The ceiling is the most important parameter for the soft clipper. Set it low to introduce clip and harmonically distort even at low volumes. This tool is also very useful to put with a high ceiling setting at the end of all of your channel effects: it sounds much nicer than accidentally clipping.

Modulation FX: Chorus, Flanger, Phaser

Though these effects (chorus, flanger, phaser) are created similarly: by modulating very short delays (we're talking 20 ms or less), they each have their own distinctive ear-flavor.

In the video embedded above, I walk you through some of my favorite mod FX techniques.

In general chorus sounds great on drum sounds (not to discount phaser and flanger, though, but they often sound best on tonal sounds).

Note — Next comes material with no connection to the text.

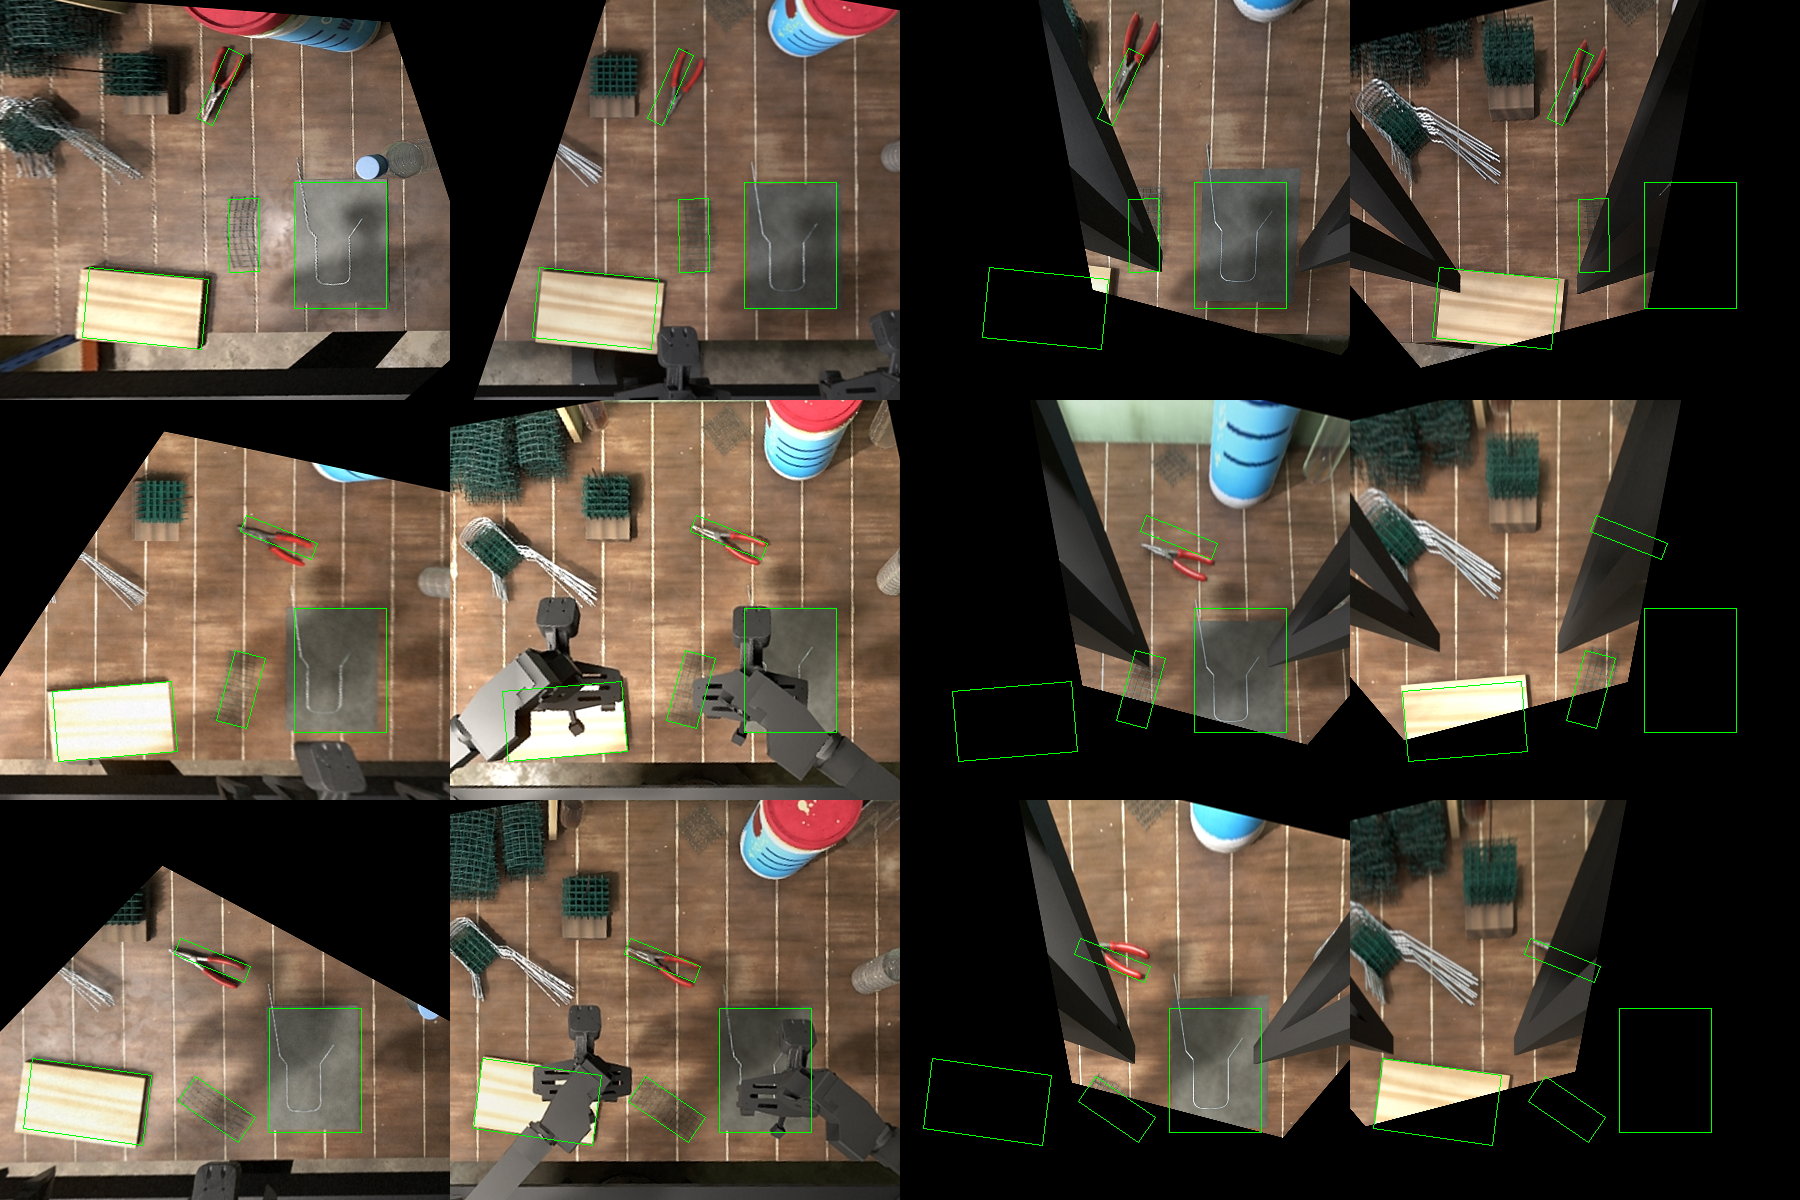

In all of these effects I love a slow rate (fast can be very intense), and I love to control feedback.

Reverb

Reverb is the word we use to describe sounds interacting with space. When we produce sound it bounces around its environment, reflecting off surfaces which filter it in various ways.

Reverb works great as a parallel effect: that means you put it on an auxilary track with its mix set to 100% and then send various amounts of the audio signal from one or more dry tracks to the auxiliary track. This works well because it's how reverb works in real life: picture making a sound with your mouth -- the sound exits your mouth, and then it reflects off of the surfaces in the room.

If you just put a reverb effect directly on the sound source: it's like the sound reflected off the surfaces of the room at the same time it exited your mouth. And I think that's cool, and I do it all the time, but if you're going for more realism, then putting it on a send track is the way to go.

Compression

Compression is an audio effect that squashes the dynamic range of what it's affecting. At its most extreme, it makes the quiet parts of whatever is sent through it as loud as the loud parts (if you use makeup gain, if not: then it makes the loud parts as quiet as the quiet parts).

The most important parameters in a dynamic compressor are threshold, ratio, attack/release, makeup gain, and sidechain.

For an extreme, “pumping” compressor, you'll want to have a low threshold setting, a high ratio setting, a relatively fast attack and a relatively slow release.

A Sensory Percussion compressor effect with a low threshold, high ratio, fast attack, and slow release.
Heavy, pumping compression settings.